The woman is waiting for me, twirling a cigarette in her fingers. She moves closer and offers me one. I take it, just in case Nisha happens to wander this way and wonder what I’m doing. The woman lights it and steps close enough that I can smell her cologne.
“That your girlfriend?” She tilts her head toward the club entrance.
“Not really.” I hope my voice doesn’t shake.
She raises an eyebrow. We smoke in silence, her shoulder almost close enough to mine that I can feel the air in between us. I should give this woman my number. Kris would say so. In a way she reminds me of the rugby girls, swagger and boyish charm.

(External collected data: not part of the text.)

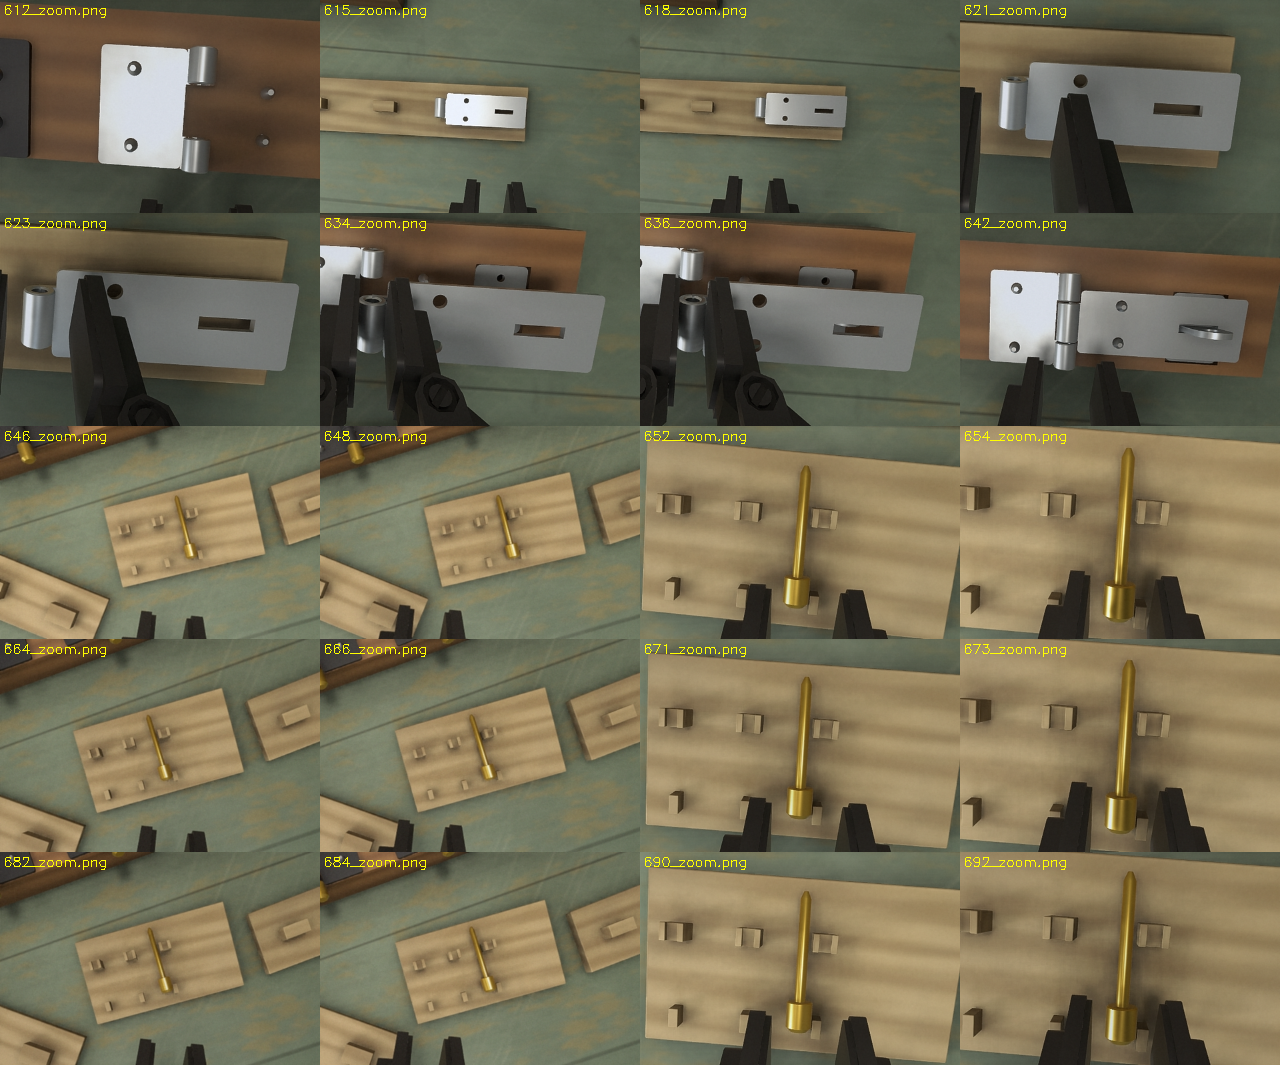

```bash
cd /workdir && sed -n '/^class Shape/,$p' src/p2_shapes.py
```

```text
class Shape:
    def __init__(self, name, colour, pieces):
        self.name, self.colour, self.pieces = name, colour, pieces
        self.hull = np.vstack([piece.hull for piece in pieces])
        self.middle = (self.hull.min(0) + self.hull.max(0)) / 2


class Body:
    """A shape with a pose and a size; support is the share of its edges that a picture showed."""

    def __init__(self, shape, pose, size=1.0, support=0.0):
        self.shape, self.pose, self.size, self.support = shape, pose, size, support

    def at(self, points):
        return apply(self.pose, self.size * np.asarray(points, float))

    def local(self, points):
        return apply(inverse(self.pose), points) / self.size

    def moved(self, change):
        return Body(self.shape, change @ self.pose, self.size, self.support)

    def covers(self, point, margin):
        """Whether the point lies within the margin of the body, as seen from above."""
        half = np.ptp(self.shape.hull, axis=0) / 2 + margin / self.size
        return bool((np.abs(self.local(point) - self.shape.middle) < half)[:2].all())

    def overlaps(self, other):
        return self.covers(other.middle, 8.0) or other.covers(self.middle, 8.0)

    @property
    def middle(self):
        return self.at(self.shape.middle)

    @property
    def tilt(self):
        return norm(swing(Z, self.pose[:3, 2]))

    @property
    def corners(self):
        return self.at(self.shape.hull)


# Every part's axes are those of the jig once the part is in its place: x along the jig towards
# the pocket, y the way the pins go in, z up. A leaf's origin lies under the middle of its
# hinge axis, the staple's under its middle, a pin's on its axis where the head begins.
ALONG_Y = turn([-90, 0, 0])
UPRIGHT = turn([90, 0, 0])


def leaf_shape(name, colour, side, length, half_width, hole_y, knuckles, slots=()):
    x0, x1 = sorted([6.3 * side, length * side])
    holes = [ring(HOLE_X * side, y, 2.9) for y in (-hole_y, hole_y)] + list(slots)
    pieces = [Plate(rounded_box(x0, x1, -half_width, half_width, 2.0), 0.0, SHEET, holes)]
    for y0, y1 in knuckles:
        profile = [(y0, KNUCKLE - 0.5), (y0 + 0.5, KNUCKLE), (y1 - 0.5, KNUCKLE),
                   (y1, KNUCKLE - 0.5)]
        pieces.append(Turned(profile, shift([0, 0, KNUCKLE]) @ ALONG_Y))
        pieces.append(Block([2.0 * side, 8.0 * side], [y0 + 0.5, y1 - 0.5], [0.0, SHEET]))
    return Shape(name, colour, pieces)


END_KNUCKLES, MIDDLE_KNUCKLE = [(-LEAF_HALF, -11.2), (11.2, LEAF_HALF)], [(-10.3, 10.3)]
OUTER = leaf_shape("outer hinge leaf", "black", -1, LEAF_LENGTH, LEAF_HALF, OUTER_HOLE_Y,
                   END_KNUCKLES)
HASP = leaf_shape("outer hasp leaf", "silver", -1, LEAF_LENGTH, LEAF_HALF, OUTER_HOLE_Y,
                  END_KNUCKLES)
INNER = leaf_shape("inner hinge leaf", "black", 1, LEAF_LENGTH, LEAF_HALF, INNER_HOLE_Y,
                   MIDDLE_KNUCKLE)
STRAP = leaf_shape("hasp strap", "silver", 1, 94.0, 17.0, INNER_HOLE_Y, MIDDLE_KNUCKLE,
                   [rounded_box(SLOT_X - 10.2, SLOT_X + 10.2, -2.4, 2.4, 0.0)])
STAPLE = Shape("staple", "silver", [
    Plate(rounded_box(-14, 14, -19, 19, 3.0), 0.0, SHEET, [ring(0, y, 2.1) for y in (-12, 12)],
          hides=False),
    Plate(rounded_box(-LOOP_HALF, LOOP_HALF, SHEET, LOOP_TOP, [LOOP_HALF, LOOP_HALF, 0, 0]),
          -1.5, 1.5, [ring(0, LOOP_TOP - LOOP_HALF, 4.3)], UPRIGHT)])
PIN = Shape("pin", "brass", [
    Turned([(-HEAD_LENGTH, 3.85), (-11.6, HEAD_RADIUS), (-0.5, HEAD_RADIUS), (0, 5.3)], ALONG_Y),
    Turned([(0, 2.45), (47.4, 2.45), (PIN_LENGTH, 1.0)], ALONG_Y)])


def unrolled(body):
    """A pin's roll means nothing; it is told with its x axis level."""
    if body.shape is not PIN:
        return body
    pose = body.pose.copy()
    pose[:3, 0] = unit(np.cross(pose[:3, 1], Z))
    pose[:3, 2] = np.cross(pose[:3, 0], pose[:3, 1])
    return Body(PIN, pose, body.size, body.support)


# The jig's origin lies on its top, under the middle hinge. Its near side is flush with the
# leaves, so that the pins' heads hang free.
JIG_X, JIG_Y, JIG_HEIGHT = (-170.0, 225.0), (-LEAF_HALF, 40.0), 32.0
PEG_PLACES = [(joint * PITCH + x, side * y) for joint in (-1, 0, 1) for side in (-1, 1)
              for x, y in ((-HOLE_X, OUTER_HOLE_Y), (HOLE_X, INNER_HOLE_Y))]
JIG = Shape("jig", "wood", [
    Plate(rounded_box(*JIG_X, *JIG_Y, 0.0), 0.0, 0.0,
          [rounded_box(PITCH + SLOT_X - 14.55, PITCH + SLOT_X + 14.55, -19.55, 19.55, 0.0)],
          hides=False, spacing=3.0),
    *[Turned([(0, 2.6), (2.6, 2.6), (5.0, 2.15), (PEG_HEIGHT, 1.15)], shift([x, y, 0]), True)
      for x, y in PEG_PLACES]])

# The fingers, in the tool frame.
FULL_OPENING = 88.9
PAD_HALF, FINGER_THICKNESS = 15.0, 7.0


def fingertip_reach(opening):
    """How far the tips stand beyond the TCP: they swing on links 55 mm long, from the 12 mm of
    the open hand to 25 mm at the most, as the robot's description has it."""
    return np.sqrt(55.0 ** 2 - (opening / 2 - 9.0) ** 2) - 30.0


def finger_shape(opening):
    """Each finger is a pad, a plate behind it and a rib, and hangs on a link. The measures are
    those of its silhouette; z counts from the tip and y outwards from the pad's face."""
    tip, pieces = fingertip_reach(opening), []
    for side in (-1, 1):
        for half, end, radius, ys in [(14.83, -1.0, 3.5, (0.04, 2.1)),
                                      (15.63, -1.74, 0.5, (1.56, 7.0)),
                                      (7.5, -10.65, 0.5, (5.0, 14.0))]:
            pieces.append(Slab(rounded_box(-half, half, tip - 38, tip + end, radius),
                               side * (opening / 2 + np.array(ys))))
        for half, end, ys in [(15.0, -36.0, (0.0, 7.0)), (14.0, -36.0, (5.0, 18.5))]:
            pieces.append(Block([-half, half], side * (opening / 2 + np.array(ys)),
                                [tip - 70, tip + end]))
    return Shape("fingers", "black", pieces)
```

I don’t owe Nisha anything.
“I have to go.” I put out the cigarette with my foot.
The woman kisses my cheek. “Come see me if you change your mind.”
I go back into the darkness of the club and down into the bathrooms. Four people in line. Good excuse for taking so much time. I fiddle with the edge of the poster calling for dancers at the Mason Jar. Female dancers experienced in belly dance, Middle Eastern or Indian dances, to work one night a week. I should’ve given my number to that woman. Nisha’s engagement ceremony is around the corner. Female dancers, Indian dance, one night a week. Nisha’s engagement, then the wedding. She’ll be a wife before I know it. Before I can stop her. I don’t even know if she wants me to stop her.
•••
Amma is waiting up for me when I get home, her face bathed in the glow of her computer screen. She doesn’t say anything. She makes me warm milk with sugar.
“I don’t know what I did to deserve this,” she says. She trudges up the stairs, leaving me to my milk.
Would it help if I told you Amma lost a baby? Her name was Tabu, and she was supposed to be born between my sister Vidya and me. But Tabu never cried. A year later Amma and Appa had me, so that I could walk in the shadows that Tabu’s wrinkled little body never cast. Maybe Tabu would’ve made all the right decisions. Maybe Tabu would’ve made Amma happy.